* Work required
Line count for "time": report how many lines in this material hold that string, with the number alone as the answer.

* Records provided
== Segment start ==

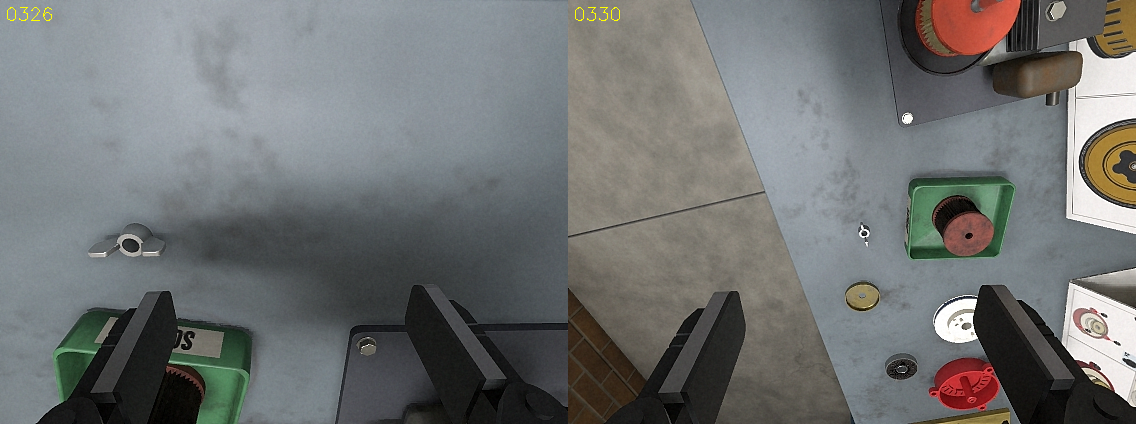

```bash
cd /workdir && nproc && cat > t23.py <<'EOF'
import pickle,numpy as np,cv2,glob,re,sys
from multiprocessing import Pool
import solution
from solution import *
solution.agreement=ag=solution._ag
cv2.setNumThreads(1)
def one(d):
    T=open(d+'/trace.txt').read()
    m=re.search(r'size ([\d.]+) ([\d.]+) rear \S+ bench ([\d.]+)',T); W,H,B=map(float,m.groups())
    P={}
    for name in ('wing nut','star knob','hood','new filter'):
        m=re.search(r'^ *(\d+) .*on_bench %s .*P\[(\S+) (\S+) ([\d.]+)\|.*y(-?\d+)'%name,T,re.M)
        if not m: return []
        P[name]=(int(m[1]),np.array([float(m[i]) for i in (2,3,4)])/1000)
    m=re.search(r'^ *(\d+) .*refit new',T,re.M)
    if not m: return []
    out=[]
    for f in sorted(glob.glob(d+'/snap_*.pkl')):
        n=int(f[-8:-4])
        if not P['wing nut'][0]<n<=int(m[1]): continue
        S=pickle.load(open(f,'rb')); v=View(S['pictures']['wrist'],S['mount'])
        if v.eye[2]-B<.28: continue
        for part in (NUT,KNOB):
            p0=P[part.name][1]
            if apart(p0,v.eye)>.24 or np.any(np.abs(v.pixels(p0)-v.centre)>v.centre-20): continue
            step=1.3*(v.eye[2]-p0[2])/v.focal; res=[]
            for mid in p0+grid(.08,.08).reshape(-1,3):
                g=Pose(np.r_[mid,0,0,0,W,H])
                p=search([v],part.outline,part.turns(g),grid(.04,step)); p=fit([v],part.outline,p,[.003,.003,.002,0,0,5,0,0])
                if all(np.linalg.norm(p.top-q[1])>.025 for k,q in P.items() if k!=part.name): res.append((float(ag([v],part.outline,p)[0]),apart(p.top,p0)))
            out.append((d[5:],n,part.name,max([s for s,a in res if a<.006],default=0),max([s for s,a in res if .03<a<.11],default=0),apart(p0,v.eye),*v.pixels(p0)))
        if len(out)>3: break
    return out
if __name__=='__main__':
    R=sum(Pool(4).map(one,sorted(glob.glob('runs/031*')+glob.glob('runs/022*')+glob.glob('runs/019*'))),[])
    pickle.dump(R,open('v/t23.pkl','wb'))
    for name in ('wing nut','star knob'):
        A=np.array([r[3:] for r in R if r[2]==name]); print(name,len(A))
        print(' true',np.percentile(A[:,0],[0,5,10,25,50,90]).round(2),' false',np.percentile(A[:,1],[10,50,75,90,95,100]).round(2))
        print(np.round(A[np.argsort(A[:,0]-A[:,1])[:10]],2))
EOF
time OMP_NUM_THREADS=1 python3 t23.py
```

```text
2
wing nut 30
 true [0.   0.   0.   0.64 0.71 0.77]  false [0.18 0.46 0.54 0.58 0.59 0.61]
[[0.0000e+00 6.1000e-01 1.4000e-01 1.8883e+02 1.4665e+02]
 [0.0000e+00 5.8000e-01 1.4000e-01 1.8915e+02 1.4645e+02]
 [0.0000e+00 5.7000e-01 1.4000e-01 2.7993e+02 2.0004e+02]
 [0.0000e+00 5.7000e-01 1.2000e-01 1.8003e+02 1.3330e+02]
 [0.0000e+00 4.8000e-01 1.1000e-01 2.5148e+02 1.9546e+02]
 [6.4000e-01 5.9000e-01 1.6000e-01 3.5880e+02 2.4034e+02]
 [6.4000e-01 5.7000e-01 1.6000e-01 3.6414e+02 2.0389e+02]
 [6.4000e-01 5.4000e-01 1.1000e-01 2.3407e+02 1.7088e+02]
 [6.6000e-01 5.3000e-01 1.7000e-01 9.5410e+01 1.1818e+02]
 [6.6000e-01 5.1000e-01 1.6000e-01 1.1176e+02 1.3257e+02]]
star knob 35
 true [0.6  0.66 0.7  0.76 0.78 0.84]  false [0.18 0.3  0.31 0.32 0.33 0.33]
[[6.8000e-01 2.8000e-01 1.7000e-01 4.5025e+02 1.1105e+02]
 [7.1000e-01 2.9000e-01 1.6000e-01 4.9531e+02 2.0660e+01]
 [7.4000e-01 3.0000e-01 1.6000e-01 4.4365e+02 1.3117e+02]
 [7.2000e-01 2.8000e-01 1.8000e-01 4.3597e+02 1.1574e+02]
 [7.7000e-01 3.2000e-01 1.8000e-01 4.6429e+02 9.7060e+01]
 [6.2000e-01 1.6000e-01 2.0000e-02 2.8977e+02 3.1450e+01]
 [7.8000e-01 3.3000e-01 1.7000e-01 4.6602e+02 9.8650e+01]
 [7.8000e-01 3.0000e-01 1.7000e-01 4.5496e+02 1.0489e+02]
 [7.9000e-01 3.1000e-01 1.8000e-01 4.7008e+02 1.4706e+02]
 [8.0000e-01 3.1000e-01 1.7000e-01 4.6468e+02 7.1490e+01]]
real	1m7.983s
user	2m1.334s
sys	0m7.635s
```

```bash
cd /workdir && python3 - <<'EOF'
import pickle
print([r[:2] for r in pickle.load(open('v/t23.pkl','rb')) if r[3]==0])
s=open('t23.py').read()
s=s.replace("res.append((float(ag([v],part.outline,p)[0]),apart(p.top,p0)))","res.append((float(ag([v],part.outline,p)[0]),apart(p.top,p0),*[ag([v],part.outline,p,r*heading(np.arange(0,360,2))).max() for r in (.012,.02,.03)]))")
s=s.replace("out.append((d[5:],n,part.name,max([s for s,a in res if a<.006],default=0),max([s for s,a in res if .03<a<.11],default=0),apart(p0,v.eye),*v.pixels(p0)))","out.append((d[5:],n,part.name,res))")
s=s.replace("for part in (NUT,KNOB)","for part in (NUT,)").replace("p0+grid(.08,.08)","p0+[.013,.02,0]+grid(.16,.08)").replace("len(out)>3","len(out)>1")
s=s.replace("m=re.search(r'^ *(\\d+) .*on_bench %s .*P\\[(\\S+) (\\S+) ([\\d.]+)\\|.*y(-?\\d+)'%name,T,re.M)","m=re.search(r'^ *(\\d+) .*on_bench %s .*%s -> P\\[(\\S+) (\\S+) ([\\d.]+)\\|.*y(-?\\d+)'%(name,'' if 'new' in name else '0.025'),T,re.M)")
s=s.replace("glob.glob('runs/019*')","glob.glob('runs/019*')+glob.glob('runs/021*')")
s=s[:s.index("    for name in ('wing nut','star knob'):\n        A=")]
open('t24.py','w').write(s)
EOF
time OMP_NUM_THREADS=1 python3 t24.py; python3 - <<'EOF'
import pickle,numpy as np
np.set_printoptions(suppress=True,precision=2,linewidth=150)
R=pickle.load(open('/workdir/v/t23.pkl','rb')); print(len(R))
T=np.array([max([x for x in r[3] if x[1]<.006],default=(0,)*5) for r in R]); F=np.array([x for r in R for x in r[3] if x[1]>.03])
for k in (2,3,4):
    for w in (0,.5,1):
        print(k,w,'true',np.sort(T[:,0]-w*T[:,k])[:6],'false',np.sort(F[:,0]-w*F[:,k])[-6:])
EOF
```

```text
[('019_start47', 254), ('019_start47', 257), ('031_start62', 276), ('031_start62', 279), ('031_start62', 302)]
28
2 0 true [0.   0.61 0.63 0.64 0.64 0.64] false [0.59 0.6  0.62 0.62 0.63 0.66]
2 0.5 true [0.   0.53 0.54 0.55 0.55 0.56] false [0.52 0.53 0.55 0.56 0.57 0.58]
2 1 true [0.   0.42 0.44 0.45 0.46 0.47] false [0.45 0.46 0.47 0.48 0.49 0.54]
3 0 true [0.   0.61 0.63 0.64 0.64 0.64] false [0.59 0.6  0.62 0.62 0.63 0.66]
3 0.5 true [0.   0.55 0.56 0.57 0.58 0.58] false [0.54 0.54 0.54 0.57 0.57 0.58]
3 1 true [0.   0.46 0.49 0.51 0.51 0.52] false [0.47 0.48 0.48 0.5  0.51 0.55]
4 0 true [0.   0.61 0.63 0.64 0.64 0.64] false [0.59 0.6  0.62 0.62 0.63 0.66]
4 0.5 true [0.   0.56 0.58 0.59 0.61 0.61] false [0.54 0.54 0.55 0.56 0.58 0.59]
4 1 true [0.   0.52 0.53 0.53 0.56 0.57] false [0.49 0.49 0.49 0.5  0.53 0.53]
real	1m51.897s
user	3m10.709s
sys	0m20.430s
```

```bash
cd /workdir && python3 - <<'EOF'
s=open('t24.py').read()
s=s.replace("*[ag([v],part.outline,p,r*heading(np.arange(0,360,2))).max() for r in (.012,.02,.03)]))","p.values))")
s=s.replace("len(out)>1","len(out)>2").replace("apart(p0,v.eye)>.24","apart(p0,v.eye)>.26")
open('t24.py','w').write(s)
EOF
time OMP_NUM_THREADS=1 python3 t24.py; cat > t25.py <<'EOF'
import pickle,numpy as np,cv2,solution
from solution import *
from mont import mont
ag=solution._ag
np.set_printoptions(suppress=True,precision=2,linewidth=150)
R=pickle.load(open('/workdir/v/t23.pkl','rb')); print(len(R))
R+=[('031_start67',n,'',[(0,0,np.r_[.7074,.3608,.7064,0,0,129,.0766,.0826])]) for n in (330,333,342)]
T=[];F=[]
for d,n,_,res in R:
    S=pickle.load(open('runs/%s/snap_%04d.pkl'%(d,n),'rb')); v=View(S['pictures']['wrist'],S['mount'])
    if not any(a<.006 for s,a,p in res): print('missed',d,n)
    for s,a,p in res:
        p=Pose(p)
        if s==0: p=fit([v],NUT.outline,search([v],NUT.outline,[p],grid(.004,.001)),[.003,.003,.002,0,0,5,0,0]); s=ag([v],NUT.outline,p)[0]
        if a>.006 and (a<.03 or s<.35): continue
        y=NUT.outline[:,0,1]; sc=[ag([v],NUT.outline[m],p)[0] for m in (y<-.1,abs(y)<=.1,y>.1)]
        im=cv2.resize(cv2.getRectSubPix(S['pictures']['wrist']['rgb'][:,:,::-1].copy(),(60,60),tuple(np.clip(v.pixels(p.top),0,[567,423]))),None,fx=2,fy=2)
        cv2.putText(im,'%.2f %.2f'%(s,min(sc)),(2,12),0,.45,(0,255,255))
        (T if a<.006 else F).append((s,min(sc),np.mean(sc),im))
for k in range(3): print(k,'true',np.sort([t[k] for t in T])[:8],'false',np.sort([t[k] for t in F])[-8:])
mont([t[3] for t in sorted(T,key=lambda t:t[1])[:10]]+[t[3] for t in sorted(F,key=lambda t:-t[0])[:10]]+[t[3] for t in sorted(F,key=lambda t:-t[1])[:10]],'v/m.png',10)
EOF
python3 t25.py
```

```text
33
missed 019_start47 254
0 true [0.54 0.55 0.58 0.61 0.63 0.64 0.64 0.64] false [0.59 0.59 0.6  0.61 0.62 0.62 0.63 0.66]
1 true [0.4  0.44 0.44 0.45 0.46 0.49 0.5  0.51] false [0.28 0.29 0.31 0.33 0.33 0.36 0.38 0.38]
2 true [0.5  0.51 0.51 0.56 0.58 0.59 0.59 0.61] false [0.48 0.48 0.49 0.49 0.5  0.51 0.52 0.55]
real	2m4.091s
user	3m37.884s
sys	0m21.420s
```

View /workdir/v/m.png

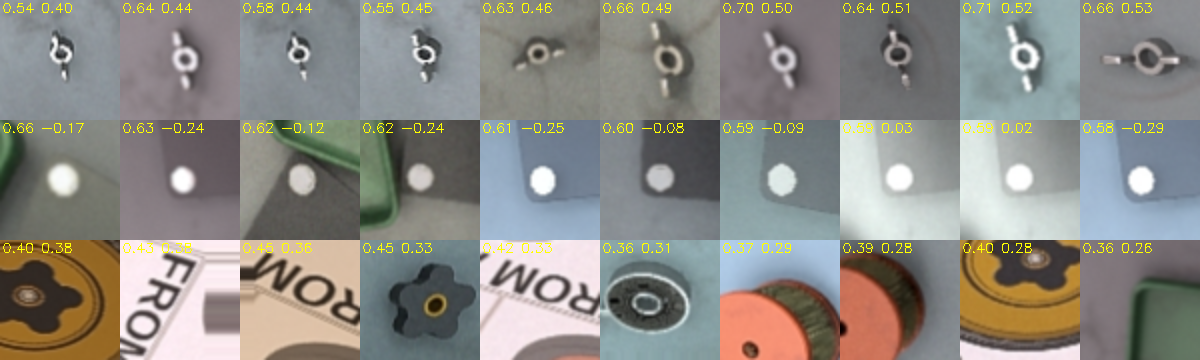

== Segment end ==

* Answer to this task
3